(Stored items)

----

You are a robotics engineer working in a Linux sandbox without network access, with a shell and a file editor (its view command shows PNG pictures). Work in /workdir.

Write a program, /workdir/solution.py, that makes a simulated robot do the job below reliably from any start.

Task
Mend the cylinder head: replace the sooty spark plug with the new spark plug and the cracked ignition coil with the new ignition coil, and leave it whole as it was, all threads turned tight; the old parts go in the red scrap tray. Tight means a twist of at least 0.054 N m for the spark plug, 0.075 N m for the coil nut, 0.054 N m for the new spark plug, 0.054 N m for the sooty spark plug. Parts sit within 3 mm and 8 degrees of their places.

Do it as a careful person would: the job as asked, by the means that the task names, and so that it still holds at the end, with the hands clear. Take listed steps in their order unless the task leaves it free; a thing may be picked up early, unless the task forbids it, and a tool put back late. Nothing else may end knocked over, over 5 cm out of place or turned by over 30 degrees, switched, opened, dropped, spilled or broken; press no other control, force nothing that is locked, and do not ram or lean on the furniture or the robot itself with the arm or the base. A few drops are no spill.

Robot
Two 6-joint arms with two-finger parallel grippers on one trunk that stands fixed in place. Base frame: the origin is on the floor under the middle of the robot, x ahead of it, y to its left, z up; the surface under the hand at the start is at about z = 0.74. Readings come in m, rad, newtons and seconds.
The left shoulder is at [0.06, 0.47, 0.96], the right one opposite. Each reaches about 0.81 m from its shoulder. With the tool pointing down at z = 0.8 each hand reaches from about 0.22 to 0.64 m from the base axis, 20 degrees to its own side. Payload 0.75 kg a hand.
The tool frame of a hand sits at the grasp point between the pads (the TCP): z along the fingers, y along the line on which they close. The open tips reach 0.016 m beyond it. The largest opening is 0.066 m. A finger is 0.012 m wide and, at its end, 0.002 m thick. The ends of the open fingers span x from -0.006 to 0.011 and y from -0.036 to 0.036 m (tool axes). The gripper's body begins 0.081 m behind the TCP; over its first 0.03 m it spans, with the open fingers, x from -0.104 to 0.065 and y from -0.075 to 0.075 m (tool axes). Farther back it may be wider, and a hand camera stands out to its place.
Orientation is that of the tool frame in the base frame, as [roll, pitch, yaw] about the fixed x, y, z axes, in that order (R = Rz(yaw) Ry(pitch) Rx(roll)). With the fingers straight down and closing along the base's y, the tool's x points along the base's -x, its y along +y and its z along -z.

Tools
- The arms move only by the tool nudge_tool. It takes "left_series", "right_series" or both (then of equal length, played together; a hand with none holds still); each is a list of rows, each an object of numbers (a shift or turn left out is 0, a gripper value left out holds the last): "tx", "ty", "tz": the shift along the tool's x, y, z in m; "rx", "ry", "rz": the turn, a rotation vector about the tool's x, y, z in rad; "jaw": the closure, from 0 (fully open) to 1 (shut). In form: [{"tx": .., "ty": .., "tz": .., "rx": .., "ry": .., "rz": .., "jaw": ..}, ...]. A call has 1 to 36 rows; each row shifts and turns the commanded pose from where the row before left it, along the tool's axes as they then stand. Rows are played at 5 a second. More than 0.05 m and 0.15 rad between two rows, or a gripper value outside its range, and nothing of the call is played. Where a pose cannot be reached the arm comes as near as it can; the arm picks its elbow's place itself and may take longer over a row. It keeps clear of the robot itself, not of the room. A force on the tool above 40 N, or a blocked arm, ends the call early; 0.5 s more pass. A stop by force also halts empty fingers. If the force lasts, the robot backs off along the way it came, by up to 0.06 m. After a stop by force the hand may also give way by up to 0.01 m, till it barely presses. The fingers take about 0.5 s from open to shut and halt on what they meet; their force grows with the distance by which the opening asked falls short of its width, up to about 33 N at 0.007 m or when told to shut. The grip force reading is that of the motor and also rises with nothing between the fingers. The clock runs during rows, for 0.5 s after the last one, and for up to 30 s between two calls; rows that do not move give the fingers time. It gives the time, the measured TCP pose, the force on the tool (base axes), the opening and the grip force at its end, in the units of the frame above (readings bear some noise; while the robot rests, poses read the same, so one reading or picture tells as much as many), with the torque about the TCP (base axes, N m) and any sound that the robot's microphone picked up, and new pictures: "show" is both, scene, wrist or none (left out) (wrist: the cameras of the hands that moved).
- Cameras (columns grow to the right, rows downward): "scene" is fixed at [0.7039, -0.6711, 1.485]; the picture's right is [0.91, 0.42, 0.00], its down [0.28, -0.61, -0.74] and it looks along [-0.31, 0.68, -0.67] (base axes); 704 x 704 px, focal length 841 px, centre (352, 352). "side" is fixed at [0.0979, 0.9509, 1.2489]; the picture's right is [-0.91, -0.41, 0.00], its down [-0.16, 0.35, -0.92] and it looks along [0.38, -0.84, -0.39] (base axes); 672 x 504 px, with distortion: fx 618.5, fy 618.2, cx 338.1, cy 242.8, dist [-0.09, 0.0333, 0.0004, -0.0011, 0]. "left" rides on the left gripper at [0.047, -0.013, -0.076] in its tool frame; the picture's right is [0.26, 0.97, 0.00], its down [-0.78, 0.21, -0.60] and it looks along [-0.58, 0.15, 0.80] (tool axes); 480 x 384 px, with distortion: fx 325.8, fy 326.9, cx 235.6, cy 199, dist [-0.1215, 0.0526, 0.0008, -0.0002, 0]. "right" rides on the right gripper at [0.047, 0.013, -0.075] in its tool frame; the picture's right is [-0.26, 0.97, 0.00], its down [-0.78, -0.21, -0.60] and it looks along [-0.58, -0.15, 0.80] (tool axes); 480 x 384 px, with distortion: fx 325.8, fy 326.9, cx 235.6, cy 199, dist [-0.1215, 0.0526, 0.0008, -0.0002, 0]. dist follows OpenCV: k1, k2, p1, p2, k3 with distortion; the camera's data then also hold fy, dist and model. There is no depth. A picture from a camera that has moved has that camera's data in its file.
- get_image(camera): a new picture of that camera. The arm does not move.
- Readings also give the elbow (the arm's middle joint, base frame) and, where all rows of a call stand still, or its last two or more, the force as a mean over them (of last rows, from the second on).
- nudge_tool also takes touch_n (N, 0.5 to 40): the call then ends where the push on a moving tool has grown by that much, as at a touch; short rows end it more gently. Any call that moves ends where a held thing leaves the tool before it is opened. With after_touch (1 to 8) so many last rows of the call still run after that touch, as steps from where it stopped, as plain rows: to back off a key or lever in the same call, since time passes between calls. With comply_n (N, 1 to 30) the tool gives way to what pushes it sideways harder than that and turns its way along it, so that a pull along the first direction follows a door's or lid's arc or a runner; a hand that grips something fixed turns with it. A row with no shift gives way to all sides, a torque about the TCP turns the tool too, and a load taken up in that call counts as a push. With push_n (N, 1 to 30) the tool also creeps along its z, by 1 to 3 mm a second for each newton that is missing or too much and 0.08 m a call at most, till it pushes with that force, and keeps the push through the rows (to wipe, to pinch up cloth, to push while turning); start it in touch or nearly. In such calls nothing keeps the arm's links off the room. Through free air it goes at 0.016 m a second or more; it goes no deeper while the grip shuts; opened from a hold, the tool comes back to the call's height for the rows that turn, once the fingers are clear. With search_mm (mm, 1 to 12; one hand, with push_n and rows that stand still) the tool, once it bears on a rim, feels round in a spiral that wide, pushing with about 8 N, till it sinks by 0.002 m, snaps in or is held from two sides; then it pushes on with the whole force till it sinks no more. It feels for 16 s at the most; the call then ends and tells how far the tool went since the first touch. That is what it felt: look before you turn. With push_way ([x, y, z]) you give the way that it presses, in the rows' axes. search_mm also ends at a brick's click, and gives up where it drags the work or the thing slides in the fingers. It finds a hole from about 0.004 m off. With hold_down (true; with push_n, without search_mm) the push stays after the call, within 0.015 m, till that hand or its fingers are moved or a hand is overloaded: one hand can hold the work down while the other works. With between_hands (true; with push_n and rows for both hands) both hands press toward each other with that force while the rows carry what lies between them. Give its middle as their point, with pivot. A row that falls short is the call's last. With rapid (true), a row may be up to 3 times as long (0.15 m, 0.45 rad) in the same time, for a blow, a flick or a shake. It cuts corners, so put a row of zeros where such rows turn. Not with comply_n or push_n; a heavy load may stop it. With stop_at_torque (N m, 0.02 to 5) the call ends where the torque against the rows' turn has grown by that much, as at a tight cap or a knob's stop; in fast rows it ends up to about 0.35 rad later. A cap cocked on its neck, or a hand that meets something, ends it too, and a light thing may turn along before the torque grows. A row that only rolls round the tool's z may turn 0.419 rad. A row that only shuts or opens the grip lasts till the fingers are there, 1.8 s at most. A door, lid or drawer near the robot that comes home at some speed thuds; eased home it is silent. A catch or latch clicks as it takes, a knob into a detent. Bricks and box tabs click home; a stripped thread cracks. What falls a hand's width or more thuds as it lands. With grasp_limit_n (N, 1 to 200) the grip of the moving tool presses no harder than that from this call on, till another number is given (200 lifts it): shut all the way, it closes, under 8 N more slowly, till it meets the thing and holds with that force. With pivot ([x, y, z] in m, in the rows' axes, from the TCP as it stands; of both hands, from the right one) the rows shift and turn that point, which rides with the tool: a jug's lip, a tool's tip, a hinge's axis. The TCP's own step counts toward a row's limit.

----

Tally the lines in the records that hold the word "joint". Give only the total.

2